Altuncu, proje krokileri ve Komutanlıkta yaptığı inşaatla ilgili
büyük ebattaki fotoğrafları da mahkeme heyetine sundu. Altuncu,
savunmasında beraatını istedi. Heyetin sorularını da yanıtlayan
Altuncu, binaların birleştirilmesiyle inşaat bedelinin
yükseleceğini Korgeneral Erdağı ve yanındaki subaylara bildirdiğini
savundu.
Bunu kimin bildirdiğinin sorulması üzerine Altuncu, ''İdareye
şifahi olarak söyledim. Ben, orada Erdağı dışındakilere de
komutanım diyordum. Hangisi emanet komisyonu başkanı, hangisi üyesi
bilemem. Zaten Erdağı'nın yanında bir şeye itiraz eden de yoktu.
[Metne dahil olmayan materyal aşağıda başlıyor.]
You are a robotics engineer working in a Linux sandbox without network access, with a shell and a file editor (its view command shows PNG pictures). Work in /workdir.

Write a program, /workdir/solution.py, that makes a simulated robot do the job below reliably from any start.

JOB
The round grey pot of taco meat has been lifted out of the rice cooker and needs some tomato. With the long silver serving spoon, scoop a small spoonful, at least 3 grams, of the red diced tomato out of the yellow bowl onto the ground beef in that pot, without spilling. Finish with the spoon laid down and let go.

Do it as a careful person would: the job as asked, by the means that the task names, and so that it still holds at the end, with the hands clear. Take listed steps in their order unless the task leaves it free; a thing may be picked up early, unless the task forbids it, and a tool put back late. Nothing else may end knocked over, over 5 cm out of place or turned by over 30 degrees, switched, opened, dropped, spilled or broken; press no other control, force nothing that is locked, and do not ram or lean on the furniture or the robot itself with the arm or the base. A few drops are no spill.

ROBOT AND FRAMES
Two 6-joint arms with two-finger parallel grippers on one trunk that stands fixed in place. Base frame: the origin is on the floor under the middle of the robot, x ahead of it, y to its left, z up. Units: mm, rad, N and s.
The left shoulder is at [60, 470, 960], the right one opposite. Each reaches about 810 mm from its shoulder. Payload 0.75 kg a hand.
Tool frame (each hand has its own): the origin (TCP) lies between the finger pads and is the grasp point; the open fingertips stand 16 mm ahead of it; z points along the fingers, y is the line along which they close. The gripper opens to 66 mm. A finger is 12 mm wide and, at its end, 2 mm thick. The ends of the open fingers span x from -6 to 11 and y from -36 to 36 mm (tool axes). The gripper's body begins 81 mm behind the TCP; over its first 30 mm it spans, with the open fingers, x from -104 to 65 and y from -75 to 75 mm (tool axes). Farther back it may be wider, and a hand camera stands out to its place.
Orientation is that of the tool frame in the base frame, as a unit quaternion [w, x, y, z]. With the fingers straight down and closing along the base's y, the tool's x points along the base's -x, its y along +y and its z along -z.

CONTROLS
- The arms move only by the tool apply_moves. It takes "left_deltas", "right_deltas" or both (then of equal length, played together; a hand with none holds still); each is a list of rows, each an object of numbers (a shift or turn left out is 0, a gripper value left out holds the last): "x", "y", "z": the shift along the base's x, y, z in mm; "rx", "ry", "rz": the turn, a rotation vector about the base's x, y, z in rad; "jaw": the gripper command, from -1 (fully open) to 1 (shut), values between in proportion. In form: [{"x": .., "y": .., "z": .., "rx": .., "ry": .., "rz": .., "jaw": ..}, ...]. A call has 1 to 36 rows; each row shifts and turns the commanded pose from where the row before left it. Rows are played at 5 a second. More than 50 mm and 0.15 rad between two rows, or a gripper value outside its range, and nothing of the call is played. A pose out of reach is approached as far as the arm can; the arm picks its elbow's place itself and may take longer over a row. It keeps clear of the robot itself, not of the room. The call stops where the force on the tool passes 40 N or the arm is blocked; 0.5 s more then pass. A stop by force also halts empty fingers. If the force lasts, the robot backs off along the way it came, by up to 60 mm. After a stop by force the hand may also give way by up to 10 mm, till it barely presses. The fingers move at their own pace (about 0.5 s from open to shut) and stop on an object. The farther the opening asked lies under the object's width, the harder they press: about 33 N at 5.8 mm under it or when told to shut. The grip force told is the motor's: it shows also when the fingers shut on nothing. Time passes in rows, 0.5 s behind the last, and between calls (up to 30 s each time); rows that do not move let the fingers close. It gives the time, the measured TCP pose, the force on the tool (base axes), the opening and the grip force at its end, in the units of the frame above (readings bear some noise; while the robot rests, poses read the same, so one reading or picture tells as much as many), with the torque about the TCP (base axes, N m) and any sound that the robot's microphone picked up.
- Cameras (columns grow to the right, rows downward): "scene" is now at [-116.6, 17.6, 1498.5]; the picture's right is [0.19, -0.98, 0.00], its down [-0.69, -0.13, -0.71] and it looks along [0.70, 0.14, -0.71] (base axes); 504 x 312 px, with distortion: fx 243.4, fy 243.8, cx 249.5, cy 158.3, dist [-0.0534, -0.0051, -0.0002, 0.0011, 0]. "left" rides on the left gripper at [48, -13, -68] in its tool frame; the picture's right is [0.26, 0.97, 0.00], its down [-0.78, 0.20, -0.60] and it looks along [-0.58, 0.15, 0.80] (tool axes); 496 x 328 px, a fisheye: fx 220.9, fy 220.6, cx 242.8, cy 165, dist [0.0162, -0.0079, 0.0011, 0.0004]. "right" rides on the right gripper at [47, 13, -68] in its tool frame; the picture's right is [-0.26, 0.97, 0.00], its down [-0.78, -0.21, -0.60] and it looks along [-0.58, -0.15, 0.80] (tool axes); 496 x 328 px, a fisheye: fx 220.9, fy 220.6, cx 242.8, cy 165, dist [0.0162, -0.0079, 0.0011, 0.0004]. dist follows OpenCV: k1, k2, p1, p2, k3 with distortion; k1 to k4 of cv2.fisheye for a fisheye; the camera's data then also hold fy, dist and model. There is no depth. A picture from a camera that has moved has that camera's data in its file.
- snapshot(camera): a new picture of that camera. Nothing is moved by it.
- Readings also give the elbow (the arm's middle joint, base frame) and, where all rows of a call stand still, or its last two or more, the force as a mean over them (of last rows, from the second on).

Hayal ettikleri işten daha iyi bir iş yaptığım için kimse benim
işime müdahale etmiyordu'' dedi.
-''MEVZUAT DIŞINA ÇIKILMIŞ''-
Genelkurmay Askeri Mahkemesi Başsavcısı Albay Saim Öztürk, ilgili
yasalara göre bir ihale yapılırken yetkili ita amirlerinin
ihtiyaçları belirleyeceğini, ödeneklerin hesaplanacağını ve ödenek
temin onayının alınacağını belirterek, malzemelerin de mevzuata
uygun şekilde temin edilmesi gerektiğini söyledi. Dava konusu
olayda bunların hiçbirinin görülmediğini ifade eden Albay Öztürk,
''Önceden belirlenen istek ve arzular, mevzuat dışına çıkılarak
temin edilmeye çalışılmış, bunun için tanıdık bir müteahhit
seçilmiş, ancak sonunda işler, işin içinden çıkılmaz hale
gelmiştir'' dedi. Albay Öztürk, tefriş malzemelerinin zimmete
alınmadığını, kimseye teslim edilmediğini ve malzeme kayıtlarının
bulunmadığını söyledi.
Söz alan sanık avukatları yerinde keşif ve bilirkişi incelemesi
yapılmasını istedi. Avukatlar, bilirkişinin Genelkurmay Başkanlığı
dışından seçilmesini talep etti. Bu arada, 5 sanığın avukatlığını
yapan İlyas Aktaran, geçen duruşmada mahkeme heyetini eleştiren
sözleriyle mahkeme heyetine saygısızlık yaptığı gerekçesiyle
''uyarılma cezası'' verildiğini söyledi.
Aktaran, sanıklardan ek savunma alınması için erken ve bunun da
usul hatası olduğunu savundu. Uyarılma cezasına katılmadığını ifade
eden Aktaran, duruşmalarda bilgisayar kullanılması nedeniyle şablon
şeklinde hazırlanan soruların tüm sanıklara yöneltildiğini, bunu da
gereksiz soru sorulması olarak değerlendirdiğini söyledi. Duruşma,
savunması alınmayan bir sanığın dinlenilmesi için ertelendi.